William Bruce said...

When I saw that chart on Perry's blog, I smiled.

As for Mr. Bezos... ...oy.

There is a wealth of folly for the mocking, but as concerns his thesis, he could at least go to the intellectual effort of discussing principal-agent problems, monitoring costs, concentrated benefits and dispersed costs, yada yada yada...

I sincerely hope that he is told, often, that he doesn't "understand economics," or, in the parlance of our times, "Fiduciary responsibility, how does it work?"

Stephen Karlson said...

There is a law of conservation in economics: my expenditure is somebody else's income. A business that reduces expenditures is reducing somebody's income. A consumer that reduces expenditures is reducing somebody's income. Productivity gains are of no value if there are no consumers for the goods produced.

William Bruce said...

I am rather perplexed by your reply, as I cannot see the relevance to my specific comments. How are the incentives faced by the owners and management of firms to be aligned with Mr. Bezos's preferences?
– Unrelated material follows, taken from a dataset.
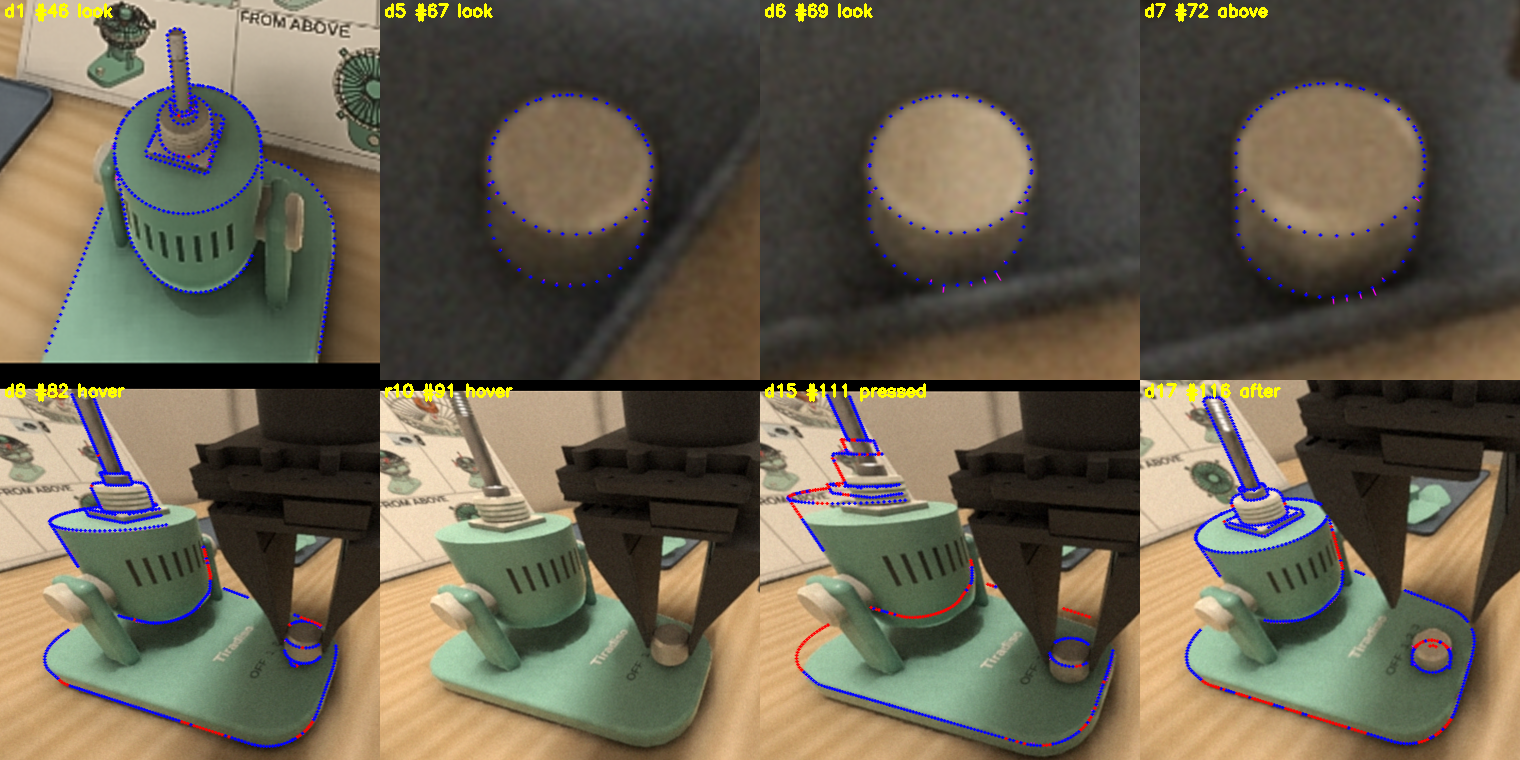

In the worst-case, Keynesian, paradox-of-thrift scenario, it is still rational for individual actors to contract spending -- in a sense, a macroeconomic tragedy of the commons. Moreover, I saw little reason to read into Mr. Bezos's article such relatively sophisticated thinking about aggregate demand, the velocity of money, etc. His was a discussion of corporate culture, American business sensibilities, etc.

Perhaps I go a bridge too far in saying so, but telling firms to spend for the common good smacks of "hoarders-and-wreckers" rhetoric. On the other hand, telling firms what is in their own best (long-term) interest just seems likes financial and economic hubris...

Stephen Karlson said...

Simple. Income = Wages + Interest + Rent + Profit. Ceteris paribus, a capitalist can increase Profit by reducing Wages (and the Federal Reserve keeping interest rates low produces another ceteris paribus increase in profits). But lower wages mean lower disposable incomes for consumers, and lower interest rates mean lower disposable incomes for consumers, and you have to re-calculate Income as well.

That's simply describing how a law of conservation (or accounting identity, if you will) works. Mr Bezos goes beyond the accounting identity in prescribing that employers pay workers more. He's correct, though, that suppressing wages in order to obtain profits has a knock-on effect on economic growth, and ultimately on profits.

William Bruce said...

Again, I do not actually disagree with anything that you have said. My criticism pertained solely to Mr. Bezos "going beyond": Where is the discussion (by Bezos) of the microeconomic incentives facing firms, management, households (who face many similar pressures), etc.?

Perhaps I have mislead by not specifying focus on the article itself, as opposed to the charts and quotes you selected for presentation.

Stephen Karlson said...

I can't speak for Mr Bezos. His interpretation of the data might be correct. It is not the only interpretation. Thus my closing paragraph about further research.